PSYCO
di Alfred Hitchcock
di Viola Pellegrini
Scopo di questa rubrica è analizzare i grandi film del '900 e quindi di IERI. Contestualizzarli ad OGGI per comprendere se la prova del TEMPO li ha resi ETERNI o superati. Verranno prese in considerazione solo opere che all'epoca vennero reputate CAPOLAVORI per sviscerare, analizzandone il contenuto e la forma, gli aspetti che li hanno resi tali da essere circoscritti al loro TEMPO per ovvi motivi sociali, o ETERNI, anche OGGI e DOMANI.
Phoenix, Arizona. Dopo aver sottratto 4.000 dollari alla società immobiliare in cui lavora, Marion Crange fugge in auto per raggiungere l'amante, Sam Loomis. In preda ai sensi di colpa e sicura che prima o poi verrà smascherata, Marion decide di tornare sui suoi passi e riportare il denaro al suo capo. Prima di riprendere la via di Phoenix, la donna si ferma al Bates Motel, gestito da Norman Bates, uno strano giovane che vive con la madre oppressiva e autoritaria.
Improvvisamente, mentre Marion si fa la doccia, viene uccisa a coltellate, da quella che in apparenza è la madre di Norman. In seguito alla scomparsa della donna, Lila Crane, sorella di Marion e Sam Loomis, si muovono per far luce su ciò che è accaduto.
Suspense, nervi a fior di pelle e un inaspettato finale.

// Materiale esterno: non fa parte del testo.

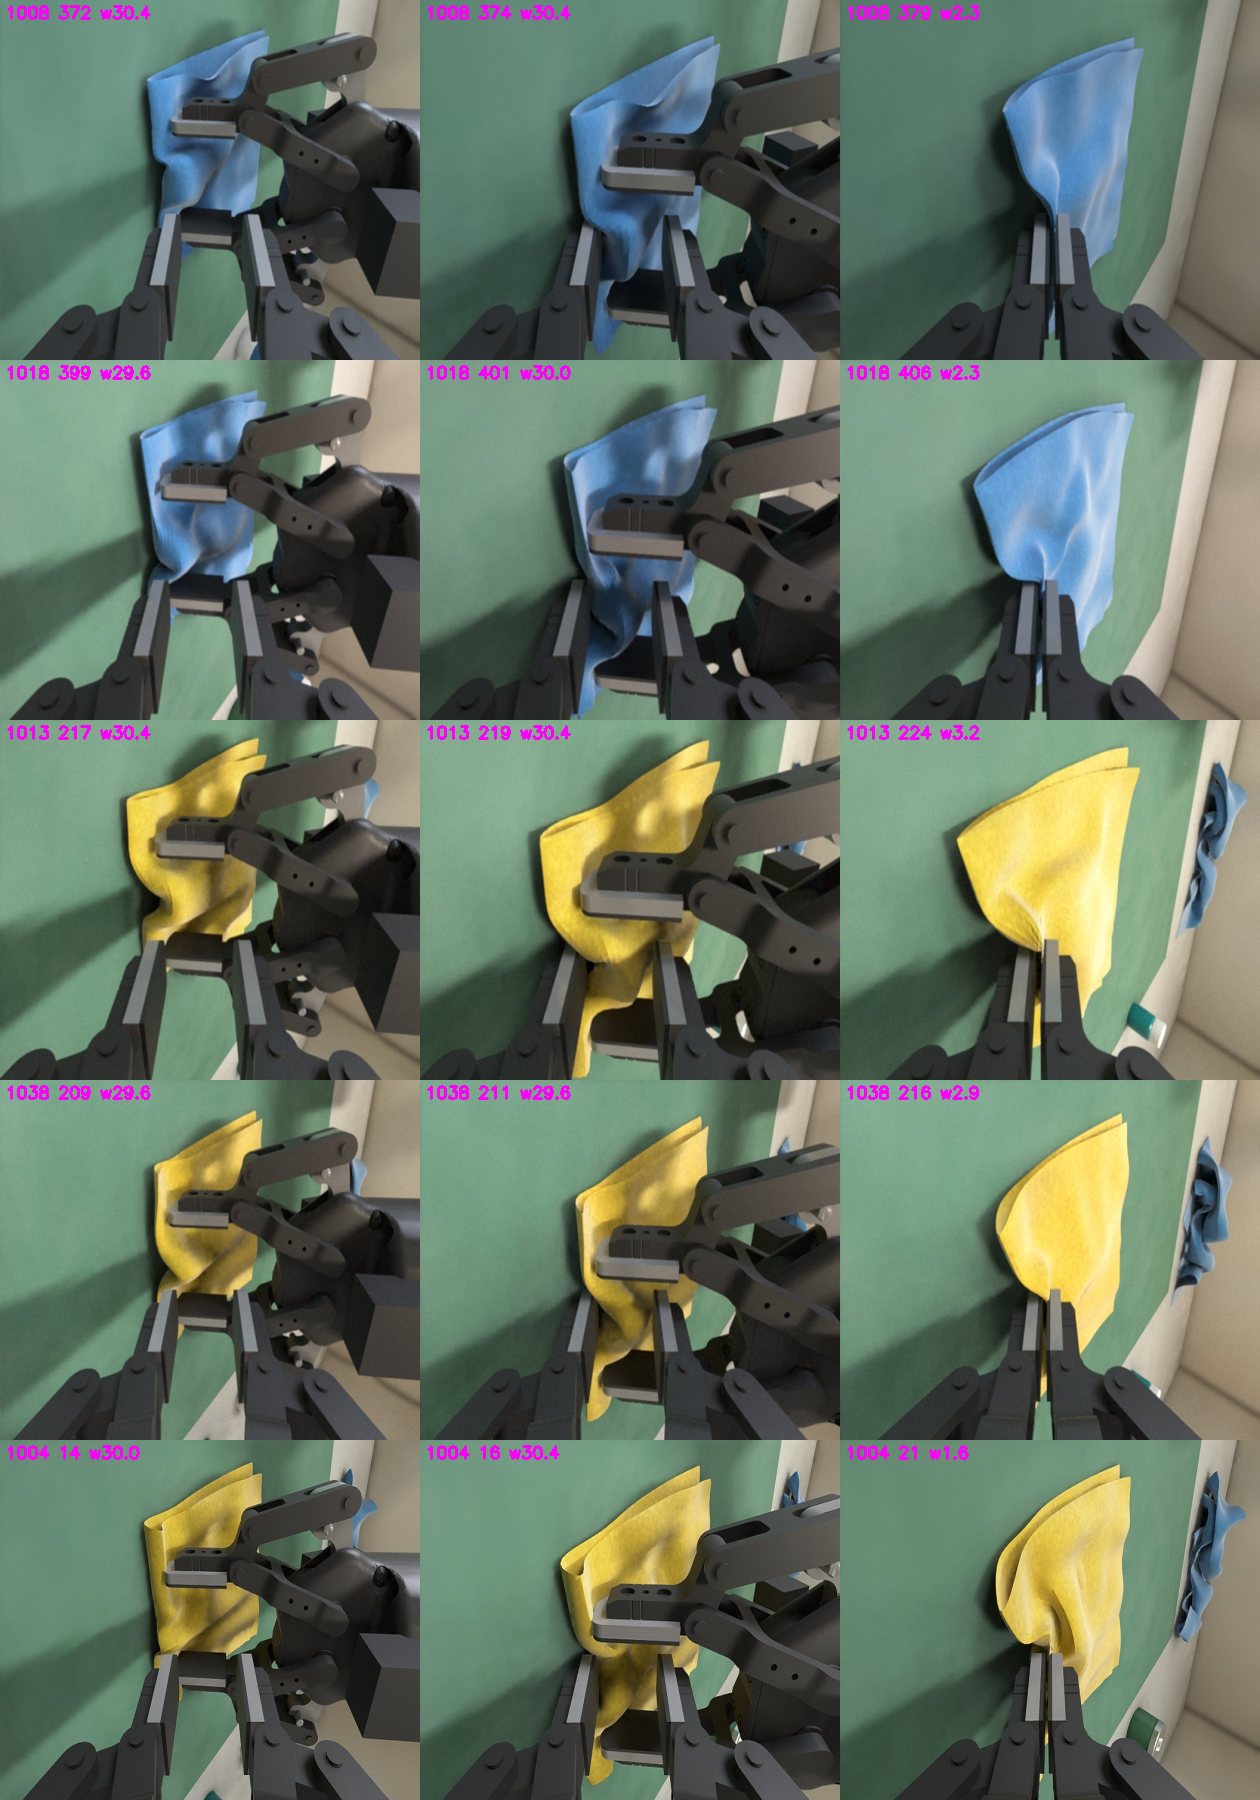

Nel 1961 Alfred Hitchcock fu capace di stupire lo spettatore ancora una volta, ancora di più e in modo totalmente disturbante.
Se a primo impatto, Psyco potrebbe semplicemente esser visto come un grande giallo, François Truffaut e soci ci hanno insegnato che per ogni pellicola Hitchcockiana, una semplice analisi approssimativa è inammissibile.
Qui il materiale è talmente vasto da rischiare di perdersi nelle varie vie interpretative; in primo luogo, la pellicola potrebbe esser letta come una metafore sull'atto del guardare proprio al cinema. Nelle inquadrature in cui il protagonista Norman Bates è intento a spiare la protagonista e osservarla con curiosità sembra infatti rimandare allo stato dello spettatore al cinema.
C'è poi il tema del doppio, come elemento duale; Norman Bates apparentemente placido gestore di un motel, che si trasforma in assassino, quando veste i panni della madre.
Potrebbe anche esservi un riferimento alla psicanalisi, che da sempre aveva affascinato il regista, tanto da realizzare, nel 1945, una pellicola sulla lettura dei sogni (Io ti salverò). Nella sequenza finale di Psyco, il dottore tenta di analizzare il comportamento di Norman, riallacciandosi a certe interpretazioni proprie della psicanalisi.
Non per ultimo, l'intero film è una lezione di cinema stesso. Si pensi all'imprevedibile sceneggiatura, dove si osa far morire la protagonista dopo 40 minuti di pellicola e in cui i colpi di scena si susseguono, fino ad un inimmaginabile epilogo.
Si pensi ai luoghi e allo spazio del film; principalmente la storia si svolge tra il Bates Motel e la minacciosa dimora dove Norman vive con la madre. Questo concorre a rendere l'azione ancor più soffocante per lo spettatore e soffocata per i protagonisti. Il mistero è lì, avvolto in quei due edifici, ma nessuno riesce a venirne a capo.
La regia di Hitchcock è poi quanto di più alto vi sia; come non citare la famosa sequenza della doccia ormai entrata a far parte dell'immaginario collettivo. Dopo la visione di Psyco, quel dettaglio dell'occhio immobile, da cui la mdp si allontana gradualmente, rimane nella mente dello spettatore per giorni. Anche la sequenza dell'assassinio del detective Arbogast, con quella virtuosa inquadratura in plongeè, denota le assolute finezze registiche di Hitchcock.
La grandezza di Psyco sta quindi nell'importanza data ad ogni elemento che va a comporre il testo filmico: gli innovativi titoli di testa realizzati dal maestro Saul Bass, l'angosciante e stridente leitmotiv dell'assassino, composto da Bernard Hermann e la grande prova recitativa di un cast perfetto, su cui spicca ovviamente Anthony Perkins, volto di uno dei personaggi più temibili mai visti sul grande schermo.
Dopo 53 anni, la pellicola del genio Hitchcock, è rimasta immune ai numerosi mutamenti visti nel tempo dall'universo cinematografico. Psyco non risente del passare degli anni perché è immortale come ogni capolavoro.
Lo era IERI. Lo è OGGI e lo sarà DOMANI.